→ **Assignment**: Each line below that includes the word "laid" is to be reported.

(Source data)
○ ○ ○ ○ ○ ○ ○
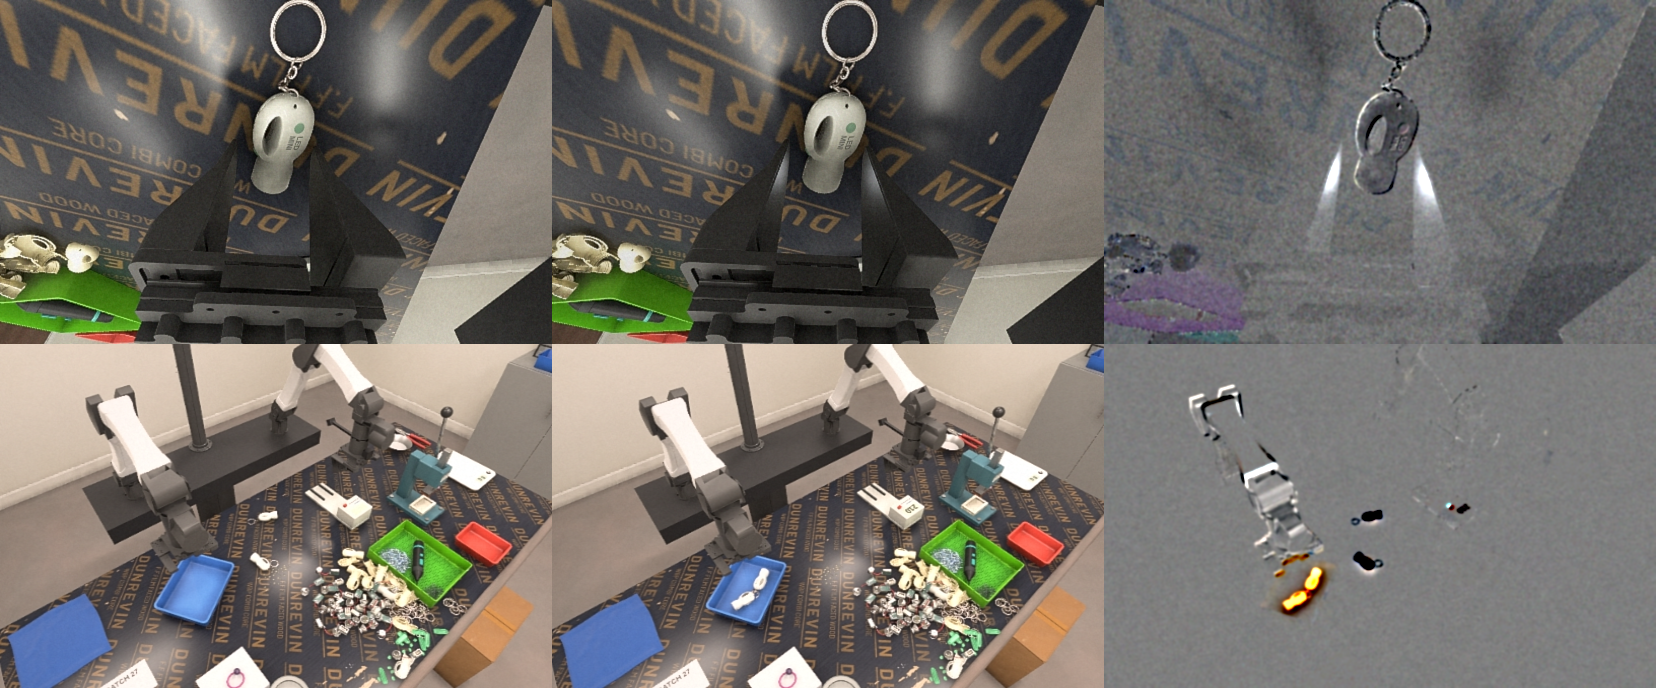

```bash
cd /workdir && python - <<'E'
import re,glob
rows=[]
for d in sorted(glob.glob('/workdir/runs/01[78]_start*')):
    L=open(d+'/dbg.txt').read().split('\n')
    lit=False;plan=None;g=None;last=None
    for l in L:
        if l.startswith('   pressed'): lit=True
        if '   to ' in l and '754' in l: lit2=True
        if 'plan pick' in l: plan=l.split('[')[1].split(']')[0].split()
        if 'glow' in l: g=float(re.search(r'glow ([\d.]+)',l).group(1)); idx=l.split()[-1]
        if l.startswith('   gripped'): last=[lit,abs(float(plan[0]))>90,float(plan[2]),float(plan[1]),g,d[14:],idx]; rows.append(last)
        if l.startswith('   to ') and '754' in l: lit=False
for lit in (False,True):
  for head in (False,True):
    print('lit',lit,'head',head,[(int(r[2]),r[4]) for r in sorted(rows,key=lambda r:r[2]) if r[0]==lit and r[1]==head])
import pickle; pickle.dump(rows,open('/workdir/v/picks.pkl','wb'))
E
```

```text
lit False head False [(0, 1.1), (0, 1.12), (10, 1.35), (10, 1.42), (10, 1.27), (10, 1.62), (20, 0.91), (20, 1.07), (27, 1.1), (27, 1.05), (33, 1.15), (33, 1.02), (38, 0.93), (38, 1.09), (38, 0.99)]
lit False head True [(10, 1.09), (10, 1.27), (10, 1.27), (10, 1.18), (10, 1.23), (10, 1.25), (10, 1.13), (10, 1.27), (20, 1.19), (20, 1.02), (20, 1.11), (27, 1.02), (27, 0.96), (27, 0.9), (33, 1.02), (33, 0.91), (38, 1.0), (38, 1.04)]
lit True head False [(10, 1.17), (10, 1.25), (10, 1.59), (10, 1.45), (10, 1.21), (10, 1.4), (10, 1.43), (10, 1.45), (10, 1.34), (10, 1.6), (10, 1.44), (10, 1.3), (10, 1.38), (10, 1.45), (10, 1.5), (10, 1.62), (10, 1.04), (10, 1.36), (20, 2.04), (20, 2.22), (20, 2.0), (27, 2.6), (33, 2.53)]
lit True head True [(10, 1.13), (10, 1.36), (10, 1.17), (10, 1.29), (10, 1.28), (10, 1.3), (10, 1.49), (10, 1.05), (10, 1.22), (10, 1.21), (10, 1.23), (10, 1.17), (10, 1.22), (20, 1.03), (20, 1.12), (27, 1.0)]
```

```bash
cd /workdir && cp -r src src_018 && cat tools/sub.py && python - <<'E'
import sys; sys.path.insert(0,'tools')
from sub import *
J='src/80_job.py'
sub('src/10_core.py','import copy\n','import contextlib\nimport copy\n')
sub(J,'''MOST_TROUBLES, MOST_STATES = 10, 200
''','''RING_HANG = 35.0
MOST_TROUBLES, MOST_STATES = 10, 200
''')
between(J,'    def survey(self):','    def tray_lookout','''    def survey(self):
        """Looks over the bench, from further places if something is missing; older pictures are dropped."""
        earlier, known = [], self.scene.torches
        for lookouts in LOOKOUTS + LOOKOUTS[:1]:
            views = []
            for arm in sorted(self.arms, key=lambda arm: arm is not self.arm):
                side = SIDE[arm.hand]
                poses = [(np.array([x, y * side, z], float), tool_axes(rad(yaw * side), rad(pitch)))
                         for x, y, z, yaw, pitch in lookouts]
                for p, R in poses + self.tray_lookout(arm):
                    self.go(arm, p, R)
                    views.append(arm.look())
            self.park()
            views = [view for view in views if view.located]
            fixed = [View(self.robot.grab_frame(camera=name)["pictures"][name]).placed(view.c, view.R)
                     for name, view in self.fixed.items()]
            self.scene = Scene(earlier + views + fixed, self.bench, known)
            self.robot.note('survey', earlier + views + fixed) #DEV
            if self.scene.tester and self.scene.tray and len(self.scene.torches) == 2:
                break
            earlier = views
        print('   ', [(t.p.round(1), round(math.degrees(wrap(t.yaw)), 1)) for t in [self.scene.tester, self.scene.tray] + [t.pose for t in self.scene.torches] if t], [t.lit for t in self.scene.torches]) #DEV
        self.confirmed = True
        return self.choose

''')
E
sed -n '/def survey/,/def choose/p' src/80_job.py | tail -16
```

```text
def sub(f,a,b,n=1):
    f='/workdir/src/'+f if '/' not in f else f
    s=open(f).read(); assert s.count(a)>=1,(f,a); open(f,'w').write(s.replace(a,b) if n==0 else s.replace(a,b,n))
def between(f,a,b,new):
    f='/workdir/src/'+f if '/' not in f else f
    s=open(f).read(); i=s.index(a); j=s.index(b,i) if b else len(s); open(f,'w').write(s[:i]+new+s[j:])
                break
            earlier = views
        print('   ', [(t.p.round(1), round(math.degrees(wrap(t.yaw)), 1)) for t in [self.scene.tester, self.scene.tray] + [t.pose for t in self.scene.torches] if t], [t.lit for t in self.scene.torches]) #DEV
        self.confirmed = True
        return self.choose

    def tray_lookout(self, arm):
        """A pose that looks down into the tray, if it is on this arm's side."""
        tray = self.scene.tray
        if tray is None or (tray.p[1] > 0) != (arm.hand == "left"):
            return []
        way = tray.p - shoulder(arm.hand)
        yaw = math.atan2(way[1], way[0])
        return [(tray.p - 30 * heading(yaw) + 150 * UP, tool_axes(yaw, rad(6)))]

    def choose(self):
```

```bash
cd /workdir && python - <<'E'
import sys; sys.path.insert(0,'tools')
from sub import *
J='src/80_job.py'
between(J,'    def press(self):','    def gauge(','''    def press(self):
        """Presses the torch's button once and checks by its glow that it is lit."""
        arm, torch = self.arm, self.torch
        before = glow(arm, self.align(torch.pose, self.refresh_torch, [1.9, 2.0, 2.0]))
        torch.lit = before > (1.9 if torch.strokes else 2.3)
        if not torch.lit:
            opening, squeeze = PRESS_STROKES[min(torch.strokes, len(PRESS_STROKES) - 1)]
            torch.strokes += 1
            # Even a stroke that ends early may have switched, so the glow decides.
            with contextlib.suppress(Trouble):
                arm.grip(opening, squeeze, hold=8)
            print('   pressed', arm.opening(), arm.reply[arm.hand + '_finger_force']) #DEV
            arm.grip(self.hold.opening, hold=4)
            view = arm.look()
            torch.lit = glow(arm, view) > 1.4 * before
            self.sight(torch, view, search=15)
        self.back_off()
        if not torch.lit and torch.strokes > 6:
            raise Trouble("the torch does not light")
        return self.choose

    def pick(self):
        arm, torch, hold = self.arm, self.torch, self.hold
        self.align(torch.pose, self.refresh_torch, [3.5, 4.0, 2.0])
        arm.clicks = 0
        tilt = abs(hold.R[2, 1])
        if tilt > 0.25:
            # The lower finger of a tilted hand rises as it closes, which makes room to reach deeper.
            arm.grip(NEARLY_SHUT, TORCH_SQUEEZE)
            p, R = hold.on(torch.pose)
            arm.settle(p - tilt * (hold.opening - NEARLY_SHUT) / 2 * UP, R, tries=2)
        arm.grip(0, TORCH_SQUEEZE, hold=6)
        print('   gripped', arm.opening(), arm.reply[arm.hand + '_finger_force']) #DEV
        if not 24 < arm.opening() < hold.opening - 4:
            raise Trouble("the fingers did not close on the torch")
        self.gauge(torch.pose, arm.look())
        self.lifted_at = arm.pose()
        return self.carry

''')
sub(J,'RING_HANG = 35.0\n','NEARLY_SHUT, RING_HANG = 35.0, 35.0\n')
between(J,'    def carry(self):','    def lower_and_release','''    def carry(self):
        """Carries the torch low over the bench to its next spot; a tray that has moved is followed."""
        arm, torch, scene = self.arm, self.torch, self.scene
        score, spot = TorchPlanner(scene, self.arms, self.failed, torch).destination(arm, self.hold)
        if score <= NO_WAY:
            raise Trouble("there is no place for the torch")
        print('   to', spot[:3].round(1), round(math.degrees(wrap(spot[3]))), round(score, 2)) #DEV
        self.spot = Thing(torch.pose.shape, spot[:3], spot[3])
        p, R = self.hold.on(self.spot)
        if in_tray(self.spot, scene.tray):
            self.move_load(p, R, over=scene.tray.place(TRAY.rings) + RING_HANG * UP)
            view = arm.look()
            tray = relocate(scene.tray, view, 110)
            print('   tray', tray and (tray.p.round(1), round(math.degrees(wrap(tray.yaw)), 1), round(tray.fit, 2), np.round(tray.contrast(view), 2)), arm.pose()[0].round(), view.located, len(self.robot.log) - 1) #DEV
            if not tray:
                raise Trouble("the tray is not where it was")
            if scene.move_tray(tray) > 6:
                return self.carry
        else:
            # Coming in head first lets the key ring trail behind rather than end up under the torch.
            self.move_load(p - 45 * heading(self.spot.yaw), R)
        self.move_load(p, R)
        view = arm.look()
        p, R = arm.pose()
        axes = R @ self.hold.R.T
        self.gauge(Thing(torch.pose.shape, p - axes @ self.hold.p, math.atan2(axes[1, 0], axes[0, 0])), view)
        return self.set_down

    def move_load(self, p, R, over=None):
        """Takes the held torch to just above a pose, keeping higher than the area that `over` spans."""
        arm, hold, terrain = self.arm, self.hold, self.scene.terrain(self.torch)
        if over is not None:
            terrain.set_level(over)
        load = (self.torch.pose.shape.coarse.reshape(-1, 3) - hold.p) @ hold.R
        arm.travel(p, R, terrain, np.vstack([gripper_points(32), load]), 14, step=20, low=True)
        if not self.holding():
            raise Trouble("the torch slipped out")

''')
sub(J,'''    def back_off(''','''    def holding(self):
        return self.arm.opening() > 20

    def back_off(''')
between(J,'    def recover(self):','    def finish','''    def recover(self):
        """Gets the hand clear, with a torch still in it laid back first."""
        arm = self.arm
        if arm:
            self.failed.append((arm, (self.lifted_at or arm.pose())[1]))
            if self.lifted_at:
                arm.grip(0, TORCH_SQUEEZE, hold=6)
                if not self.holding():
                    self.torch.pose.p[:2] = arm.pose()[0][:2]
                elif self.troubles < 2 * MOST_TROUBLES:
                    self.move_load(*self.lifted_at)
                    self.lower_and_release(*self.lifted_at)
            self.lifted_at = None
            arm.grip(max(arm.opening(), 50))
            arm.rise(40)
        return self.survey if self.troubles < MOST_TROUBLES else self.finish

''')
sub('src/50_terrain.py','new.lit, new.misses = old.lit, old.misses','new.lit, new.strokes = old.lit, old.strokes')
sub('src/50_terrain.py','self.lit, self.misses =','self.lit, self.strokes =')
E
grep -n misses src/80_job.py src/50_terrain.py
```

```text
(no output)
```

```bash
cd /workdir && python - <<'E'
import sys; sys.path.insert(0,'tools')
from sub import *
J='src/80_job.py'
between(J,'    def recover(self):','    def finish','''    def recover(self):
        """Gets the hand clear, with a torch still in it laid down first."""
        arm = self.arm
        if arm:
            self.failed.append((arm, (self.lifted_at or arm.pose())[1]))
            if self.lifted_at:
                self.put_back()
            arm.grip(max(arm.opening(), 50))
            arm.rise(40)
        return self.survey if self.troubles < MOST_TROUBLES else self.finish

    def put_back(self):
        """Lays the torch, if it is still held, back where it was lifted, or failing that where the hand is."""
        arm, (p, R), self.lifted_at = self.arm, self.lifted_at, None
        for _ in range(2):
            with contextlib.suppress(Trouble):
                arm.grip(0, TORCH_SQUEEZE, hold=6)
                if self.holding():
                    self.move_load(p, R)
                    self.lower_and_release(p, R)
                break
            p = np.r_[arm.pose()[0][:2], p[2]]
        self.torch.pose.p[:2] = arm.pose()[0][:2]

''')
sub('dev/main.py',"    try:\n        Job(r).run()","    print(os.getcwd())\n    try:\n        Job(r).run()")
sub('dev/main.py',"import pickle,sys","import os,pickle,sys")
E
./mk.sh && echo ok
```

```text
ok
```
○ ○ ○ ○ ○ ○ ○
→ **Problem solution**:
        """Gets the hand clear, with a torch still in it laid back first."""
        """Gets the hand clear, with a torch still in it laid down first."""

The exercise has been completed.